PSYCHOLOGY & WRITING: Creative Habits of Successful Authors
- Dr. Katherine Ramsland
- 2 minutes ago
- 4 min read
In my last column, I wrote about writing routines. “Your brain will support habits that facilitate your writing,” I said. “You just have to start them.” This time, I’ll tell you the habits or routines of some established writers—behaviors they’ve found that worked best for them.
When John Grisham first started writing, he developed a set of rituals: “The alarm clock would go off at 5, and I'd jump in the shower. My office was 5 minutes away. And I had to be at my desk, at my office, with the first cup of coffee, a legal pad and write the first word at 5:30, five days a week.” His goal was to write a page every day before he transferred his attention to his job as a lawyer.

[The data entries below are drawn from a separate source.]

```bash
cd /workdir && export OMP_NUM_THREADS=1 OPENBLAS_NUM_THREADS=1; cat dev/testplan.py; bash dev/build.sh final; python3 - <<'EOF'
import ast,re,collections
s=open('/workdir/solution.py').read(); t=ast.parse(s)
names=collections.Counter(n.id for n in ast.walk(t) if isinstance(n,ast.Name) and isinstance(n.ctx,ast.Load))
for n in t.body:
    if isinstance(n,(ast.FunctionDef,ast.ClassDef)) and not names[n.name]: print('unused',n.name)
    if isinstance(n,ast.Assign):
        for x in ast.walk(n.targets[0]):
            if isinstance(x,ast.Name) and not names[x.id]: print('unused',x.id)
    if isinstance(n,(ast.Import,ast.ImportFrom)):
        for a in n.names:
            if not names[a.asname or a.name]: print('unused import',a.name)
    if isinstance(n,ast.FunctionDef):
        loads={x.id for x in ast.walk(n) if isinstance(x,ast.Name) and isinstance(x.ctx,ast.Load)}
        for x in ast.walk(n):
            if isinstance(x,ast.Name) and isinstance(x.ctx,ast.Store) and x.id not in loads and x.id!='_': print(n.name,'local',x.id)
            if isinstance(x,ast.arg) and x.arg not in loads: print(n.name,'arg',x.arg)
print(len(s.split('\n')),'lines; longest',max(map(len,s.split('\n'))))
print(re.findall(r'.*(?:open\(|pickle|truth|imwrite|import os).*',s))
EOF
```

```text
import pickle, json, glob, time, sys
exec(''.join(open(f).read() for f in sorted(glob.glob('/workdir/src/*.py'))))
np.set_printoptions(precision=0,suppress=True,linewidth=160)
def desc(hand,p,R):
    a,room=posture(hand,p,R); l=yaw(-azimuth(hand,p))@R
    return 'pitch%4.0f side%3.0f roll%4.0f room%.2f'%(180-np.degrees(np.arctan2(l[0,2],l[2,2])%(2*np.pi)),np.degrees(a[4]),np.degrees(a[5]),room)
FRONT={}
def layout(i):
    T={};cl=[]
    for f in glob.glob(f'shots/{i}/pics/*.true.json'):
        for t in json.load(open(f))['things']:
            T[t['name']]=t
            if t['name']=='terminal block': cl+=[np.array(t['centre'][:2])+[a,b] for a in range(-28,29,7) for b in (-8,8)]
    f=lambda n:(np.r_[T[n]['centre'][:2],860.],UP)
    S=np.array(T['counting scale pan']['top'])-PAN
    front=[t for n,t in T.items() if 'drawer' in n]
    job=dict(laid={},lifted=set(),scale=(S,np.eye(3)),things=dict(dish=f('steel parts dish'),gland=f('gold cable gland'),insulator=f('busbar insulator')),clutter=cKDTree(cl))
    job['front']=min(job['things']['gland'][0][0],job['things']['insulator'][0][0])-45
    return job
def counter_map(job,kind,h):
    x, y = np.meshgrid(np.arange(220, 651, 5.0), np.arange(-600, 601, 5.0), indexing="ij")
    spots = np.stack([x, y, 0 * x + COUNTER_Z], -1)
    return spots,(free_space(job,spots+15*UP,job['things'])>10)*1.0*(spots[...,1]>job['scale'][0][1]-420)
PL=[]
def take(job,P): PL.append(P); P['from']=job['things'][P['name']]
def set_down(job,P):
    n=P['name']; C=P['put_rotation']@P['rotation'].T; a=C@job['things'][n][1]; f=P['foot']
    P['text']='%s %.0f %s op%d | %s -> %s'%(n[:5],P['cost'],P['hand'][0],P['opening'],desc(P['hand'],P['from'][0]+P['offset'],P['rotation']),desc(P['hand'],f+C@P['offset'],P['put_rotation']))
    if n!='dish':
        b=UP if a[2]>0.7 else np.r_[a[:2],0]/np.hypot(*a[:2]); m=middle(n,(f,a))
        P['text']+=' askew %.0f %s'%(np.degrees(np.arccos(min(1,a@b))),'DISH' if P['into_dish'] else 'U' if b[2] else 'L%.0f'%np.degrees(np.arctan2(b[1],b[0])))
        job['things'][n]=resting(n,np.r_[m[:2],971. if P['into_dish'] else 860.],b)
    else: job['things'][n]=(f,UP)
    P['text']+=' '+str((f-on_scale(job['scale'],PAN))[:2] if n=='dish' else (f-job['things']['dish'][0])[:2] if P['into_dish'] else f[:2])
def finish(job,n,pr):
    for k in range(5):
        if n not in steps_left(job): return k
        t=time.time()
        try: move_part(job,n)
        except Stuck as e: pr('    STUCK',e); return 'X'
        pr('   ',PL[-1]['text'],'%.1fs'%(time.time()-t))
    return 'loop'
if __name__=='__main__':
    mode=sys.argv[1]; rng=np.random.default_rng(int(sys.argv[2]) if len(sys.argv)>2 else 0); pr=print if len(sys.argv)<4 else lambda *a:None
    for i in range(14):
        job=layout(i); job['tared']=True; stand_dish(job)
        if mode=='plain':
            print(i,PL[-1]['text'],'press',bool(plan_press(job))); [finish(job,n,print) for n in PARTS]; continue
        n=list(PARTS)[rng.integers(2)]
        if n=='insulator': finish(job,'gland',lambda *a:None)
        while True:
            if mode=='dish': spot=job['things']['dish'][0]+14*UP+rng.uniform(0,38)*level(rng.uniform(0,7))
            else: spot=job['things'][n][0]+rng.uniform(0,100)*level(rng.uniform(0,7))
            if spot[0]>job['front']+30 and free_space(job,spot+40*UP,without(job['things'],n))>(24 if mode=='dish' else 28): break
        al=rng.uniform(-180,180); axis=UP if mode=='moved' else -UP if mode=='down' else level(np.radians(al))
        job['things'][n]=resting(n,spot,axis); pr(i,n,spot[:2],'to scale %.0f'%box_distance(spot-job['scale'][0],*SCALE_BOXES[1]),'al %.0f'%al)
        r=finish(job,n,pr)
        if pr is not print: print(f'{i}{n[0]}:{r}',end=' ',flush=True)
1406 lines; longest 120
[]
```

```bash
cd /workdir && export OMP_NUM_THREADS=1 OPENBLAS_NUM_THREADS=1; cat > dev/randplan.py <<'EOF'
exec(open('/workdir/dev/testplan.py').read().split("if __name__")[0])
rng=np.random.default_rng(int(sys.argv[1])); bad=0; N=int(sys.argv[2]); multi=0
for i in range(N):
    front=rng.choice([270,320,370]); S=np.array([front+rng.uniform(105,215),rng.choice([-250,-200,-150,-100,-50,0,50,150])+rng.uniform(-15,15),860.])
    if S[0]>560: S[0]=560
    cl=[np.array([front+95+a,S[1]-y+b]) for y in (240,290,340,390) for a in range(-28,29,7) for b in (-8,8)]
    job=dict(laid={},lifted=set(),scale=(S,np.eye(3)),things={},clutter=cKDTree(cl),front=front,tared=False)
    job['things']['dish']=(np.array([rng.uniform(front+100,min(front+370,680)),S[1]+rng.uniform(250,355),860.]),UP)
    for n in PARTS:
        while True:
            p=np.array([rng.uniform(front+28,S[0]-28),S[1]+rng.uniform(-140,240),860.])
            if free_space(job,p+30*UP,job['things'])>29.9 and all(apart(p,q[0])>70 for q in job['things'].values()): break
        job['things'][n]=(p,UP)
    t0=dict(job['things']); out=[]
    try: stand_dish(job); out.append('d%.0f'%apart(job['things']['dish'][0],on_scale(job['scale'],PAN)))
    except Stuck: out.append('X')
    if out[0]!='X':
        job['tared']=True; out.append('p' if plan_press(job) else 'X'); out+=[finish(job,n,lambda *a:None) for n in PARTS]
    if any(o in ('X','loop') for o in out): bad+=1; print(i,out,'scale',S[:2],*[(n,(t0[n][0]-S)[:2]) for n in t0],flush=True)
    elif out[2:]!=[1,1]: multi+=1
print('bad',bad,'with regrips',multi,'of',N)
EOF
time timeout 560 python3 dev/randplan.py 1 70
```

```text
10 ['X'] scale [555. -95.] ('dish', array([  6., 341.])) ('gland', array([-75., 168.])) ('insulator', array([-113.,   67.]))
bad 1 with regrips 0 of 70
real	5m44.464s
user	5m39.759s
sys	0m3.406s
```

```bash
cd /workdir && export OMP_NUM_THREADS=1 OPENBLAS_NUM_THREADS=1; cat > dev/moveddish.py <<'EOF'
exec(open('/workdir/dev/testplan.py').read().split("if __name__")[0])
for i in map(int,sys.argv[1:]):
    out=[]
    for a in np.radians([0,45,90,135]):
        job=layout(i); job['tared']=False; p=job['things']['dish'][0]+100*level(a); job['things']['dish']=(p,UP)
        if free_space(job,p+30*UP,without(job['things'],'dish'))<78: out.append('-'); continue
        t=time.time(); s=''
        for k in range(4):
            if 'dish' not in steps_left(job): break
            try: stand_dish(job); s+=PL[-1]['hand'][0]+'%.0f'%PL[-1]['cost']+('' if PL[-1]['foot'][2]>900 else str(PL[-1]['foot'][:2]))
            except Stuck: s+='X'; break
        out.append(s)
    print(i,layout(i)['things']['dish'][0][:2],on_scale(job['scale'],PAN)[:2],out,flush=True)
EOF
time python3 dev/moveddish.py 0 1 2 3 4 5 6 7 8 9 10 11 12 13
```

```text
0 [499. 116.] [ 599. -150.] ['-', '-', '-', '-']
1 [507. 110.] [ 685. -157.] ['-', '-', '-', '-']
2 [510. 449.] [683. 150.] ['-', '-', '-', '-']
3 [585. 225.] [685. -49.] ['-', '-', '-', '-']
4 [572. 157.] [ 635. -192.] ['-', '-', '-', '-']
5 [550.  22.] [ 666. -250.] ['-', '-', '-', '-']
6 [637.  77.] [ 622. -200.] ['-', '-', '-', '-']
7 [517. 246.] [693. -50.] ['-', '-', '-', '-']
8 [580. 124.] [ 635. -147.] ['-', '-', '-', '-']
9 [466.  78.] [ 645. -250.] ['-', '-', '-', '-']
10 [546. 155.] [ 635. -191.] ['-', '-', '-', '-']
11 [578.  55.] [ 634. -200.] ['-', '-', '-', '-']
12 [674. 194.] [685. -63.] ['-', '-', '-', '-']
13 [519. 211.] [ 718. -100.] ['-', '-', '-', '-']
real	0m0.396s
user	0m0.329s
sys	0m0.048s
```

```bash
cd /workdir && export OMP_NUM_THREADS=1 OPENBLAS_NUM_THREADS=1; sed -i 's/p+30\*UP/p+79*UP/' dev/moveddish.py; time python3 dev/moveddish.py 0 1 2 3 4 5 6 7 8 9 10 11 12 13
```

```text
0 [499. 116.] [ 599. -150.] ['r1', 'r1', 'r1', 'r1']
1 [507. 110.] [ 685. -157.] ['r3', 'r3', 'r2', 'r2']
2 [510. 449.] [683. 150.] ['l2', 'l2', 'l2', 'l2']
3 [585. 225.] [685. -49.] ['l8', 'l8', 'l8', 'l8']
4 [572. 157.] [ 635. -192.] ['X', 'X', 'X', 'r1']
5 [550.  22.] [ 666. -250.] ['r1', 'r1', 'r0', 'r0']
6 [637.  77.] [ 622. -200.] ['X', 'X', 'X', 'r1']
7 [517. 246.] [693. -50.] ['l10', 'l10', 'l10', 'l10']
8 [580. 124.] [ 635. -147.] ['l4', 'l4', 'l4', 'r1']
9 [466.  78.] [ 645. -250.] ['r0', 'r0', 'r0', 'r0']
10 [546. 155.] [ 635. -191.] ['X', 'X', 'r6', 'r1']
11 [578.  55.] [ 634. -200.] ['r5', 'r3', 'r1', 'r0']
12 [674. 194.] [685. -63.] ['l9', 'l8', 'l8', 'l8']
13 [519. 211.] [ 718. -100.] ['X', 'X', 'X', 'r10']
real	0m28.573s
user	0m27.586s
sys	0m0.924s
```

In On Writing, Stephen King said that he’d write ten pages a day without fail, even on holidays. “There are certain things I do if I sit down to write,” he stated. “I have a glass of water or a cup of tea. There’s a certain time I sit down, from 8:00 to 8:30, somewhere within that half hour every morning. I have my vitamin pill and my music, sit in the same seat, and the papers are all arranged in the same places. The cumulative purpose of doing these things the same way every day seems to be a way of saying to the mind, ‘you’re going to be dreaming soon.’”
Truman Capote would supposedly write while lying supine, with a glass of sherry in one hand and a pencil in another. “I am a completely horizontal author,” he said. “I can’t think unless I’m lying down, either in bed or stretched on a couch and with a cigarette and coffee handy. I’ve got to be puffing and sipping. As the afternoon wears on, I shift from coffee to mint tea to sherry to martinis. No, I don’t use a typewriter. Not in the beginning. I write my first version in longhand (pencil). Then I do a complete revision, also in longhand.”
Contrary to this, Vladimir Nabokov reportedly stood up to write. He liked to put scenes on index cards so he could write them in no particular order. For some novels, he used over two thousand cards, which he would then arrange as he pleased.
Ernest Hemingway aimed for at least 500 words a day. He woke early to get going, so he could write in peace and quiet. “When I am working on a book or a story I write every morning as soon after first light as possible. There is no one to disturb you and it is cool or cold and you come to your work and warm as you write. You read what you have written and, as you always stop when you know what is going to happen next, you go on from there. You write until you come to a place where you still have your juice and know what will happen next and you stop and try to live through until the next day when you hit it again.”
Barbara Kingsolver’s routine also starts early. “Four o’clock [a.m.] is standard. My morning begins with trying not to get up before the sun rises. But when I do, it’s because my head is too full of words, and I just need to get to my desk and start dumping them into a file. I always wake with sentences pouring into my head. So getting to my desk every day feels like a long emergency…. I write a lot of material that I know I’ll throw away. It’s just part of the process. I have to write hundreds of pages before I get to page one.”
Joyce Carol Oates prefers to start before breakfast. On the days she teaches, she writes for an hour or so before leaving for class. On other days, when the writing is going well, she can work for hours without a break, sometimes not stopping to eat until deep into the afternoon.
Simone de Beauvoir would first have tea and wait until mid-morning. Then she’d write. She would quit during the early afternoon to see friends. Around five o'clock, she’d return to work and continue until nine.
When I researched this piece, I found that many authors noted 4:00 am as the start of their writing day. But then, there was H. P. Lovecraft: “At night, when the objective world has slunk back into its cavern and left dreamers to their own, there come inspirations and capabilities impossible at any less magical and quiet hour. No one knows whether or not he is a writer unless he has tried writing at night.”
But keep this in mind: after researching the science of perfect timing, best-selling motivational writer Daniel Pink said, “One of the most important insights from the science of timing is that our cognitive abilities do not remain static over the course of the day. They change—in predictable and sometimes extreme ways. That’s why it’s important to do the right work at the right time. Most of us have a period of the day when we’re highest in vigilance, in our ability to focus deeply and bat away distractions.”
I prefer creative intervals. I write best first thing, and also from late afternoon until about 9 pm.
So, what do you do to keep creativity flowing? Think about making your routine central to your writing life. Watch your focus and figure out when you’re most alert and creative. Arrange your writing around that time period.